Princeton play was within their offense, they don't have kids than can drive or initiate contact, offense is a backdoor layup or a 3. Again though if the passer saves that last dribble and gets it to his teammate quicker the defense can't recover to contest and the kid would've stepped into it more and likely made it.
Everyone wants to be Steph Curry. Curry nails that shot a majority of the time...these two kids...not so much. However, in the Princeton game, that was a good look, and they had nothing better down low.
Dogdeacon,
You do have a point that the passer could have gotten the ball back to the shooter and given him the extra second he needed to step a little more into the shot. But my point stands. When you are trailing by 1 point, a 28-foot 3 point shot with a hand in your face is not, and probably never will be, the best shot at the end of a college game (Travelman, I agree that if it is Steph Curry, it is a much higher percentage shot). And by the way Dogdeacon, the Princeton player had time to give a shot fake, have the Notre Dame player go flying by, dribble in a couple of steps and get off a significantly higher percentage shot. But he wanted to hit the 28 to 30 footer, Steph Curry style. Too much TV
And my point is... how many times do you see this at the end of games now? It happens a lot more often than the drive Jalen Adams made at the end of the Temple game. Oh, and how did that end? With a 3-foot lay up. Contested? Yes. But a much higher percentage shot than either of those two guys took today? Absolutely. Add to that if Jalen had missed his shot, the chance of a rebound and a put back is much better (ok, in the case of our front court this year marginally higher) in that case than on a long 3-pointer where the ball is going to bounce higher, harder and longer, as of course it did in both cases today.
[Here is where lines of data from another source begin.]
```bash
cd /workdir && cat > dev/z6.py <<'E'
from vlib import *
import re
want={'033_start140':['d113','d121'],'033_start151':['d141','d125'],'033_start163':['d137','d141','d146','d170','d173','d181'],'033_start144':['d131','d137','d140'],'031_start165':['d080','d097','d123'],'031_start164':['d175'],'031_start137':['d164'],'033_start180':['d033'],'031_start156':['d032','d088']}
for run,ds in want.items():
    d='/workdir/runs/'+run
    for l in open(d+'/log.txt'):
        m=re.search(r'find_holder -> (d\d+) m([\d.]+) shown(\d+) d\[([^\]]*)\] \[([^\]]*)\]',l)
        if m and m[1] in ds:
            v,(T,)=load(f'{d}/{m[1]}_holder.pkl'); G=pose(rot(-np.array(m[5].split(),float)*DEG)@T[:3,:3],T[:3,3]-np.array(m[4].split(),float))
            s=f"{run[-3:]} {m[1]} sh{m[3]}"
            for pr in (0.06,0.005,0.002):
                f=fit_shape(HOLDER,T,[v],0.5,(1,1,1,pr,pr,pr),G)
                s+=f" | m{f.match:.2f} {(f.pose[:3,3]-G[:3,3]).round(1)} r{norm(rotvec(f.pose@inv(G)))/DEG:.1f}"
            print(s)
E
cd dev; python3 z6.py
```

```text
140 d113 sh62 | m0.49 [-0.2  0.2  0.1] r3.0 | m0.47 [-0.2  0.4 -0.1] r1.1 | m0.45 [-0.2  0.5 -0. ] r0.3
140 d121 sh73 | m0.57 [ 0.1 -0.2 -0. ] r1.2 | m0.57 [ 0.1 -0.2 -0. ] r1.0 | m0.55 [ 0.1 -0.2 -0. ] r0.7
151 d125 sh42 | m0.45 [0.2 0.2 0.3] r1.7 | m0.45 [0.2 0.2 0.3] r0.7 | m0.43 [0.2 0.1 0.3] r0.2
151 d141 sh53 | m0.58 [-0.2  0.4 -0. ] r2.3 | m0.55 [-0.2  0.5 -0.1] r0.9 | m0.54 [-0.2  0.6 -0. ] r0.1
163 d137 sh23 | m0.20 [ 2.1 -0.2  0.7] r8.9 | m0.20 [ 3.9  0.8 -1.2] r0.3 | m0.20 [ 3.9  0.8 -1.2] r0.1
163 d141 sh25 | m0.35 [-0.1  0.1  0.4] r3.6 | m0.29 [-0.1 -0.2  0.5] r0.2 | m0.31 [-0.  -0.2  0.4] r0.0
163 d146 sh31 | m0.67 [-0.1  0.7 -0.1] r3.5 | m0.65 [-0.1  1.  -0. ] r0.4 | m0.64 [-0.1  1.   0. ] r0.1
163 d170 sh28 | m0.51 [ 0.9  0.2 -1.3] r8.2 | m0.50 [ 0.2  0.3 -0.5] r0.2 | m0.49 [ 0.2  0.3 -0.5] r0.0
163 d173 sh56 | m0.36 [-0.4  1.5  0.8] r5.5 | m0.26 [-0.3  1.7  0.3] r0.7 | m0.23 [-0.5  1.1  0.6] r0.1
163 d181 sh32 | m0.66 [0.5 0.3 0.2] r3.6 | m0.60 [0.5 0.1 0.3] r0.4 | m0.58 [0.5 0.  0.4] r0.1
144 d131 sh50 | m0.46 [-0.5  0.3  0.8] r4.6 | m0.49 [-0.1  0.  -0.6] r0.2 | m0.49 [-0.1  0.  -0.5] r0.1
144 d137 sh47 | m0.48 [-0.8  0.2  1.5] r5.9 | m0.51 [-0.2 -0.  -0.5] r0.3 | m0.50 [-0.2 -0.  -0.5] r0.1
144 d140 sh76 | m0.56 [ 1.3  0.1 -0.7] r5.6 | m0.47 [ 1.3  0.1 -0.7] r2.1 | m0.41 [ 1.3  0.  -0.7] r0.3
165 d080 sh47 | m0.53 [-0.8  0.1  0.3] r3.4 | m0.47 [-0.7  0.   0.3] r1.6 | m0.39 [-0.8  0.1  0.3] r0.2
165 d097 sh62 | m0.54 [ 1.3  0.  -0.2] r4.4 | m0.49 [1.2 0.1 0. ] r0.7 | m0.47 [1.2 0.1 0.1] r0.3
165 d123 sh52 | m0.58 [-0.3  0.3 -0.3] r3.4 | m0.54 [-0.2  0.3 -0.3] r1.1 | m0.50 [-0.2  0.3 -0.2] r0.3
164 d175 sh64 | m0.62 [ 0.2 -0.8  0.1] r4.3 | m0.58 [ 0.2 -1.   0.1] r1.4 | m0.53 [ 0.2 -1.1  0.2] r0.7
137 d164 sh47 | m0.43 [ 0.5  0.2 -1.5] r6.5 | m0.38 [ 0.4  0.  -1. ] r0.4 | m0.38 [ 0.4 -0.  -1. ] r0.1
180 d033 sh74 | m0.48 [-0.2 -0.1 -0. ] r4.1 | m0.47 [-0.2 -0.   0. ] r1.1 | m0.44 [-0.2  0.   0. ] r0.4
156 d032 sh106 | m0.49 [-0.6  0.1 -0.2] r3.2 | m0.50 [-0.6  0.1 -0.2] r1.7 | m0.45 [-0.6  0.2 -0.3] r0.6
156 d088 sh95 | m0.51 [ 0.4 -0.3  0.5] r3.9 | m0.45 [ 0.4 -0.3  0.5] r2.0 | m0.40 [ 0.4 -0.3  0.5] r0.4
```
It is a dumb, selfish, very-low percentage play to shoot that long range 3-point shot at the end of a 1 point game. The results time and time again prove that to be true, as it did both times today. And I believe that it is never a called play by a coach (at this level, anyway) but selfishness from the player who does it because he wants to see his face on SportsCenter instead of giving his team a better chance to win.